LOVE 972
- Singapore;
- Broadcast area: Singapore Johor Bahru/Johor Bahru District (Malaysia) Batam/Batam Islands, Riau Islands (Indonesia)
- Frequency: 97.2 MHz

Programming
- Language: Mandarin
- Format: Adult contemporary (Mandopop) Infotainment

Ownership
- Owner: Mediacorp
- Sister stations: YES 933 CAPITAL 958

History
- First air date: 23 September 1994; 31 years ago

Links
- Webcast: melisten; TuneIn;
- Website: LOVE 972

= Love972 =

Love 972 (最愛頻道) is a Mandarin Chinese radio station in Singapore.
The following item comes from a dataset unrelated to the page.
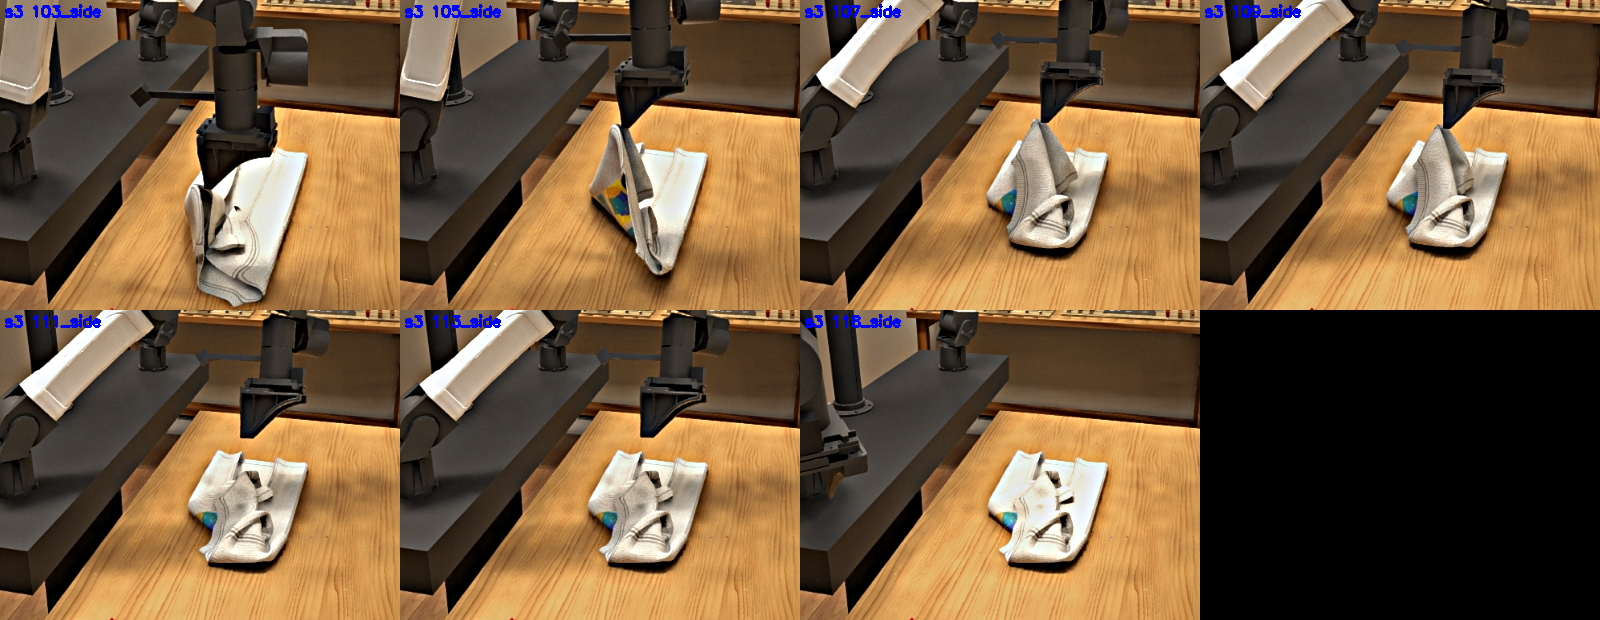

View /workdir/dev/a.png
Owned by the state-owned broadcaster Mediacorp, it primarily broadcasts an adult contemporary format focusing on Chinese pop music.

== History ==
The station was originally set to launch in October 1994. It was described as a Chinese equivalent to the English-language Class 95, and planned to target the increasing number of bilingual listeners, specifically workers between age 30 and 40 from the middle to higher income bracket. Test transmissions began in June 1994.

The station launched on 23 September 1994. Its Chinese name translates as "Best Loved Station". The station initially had five deejays coming from SBC and Rediffusion.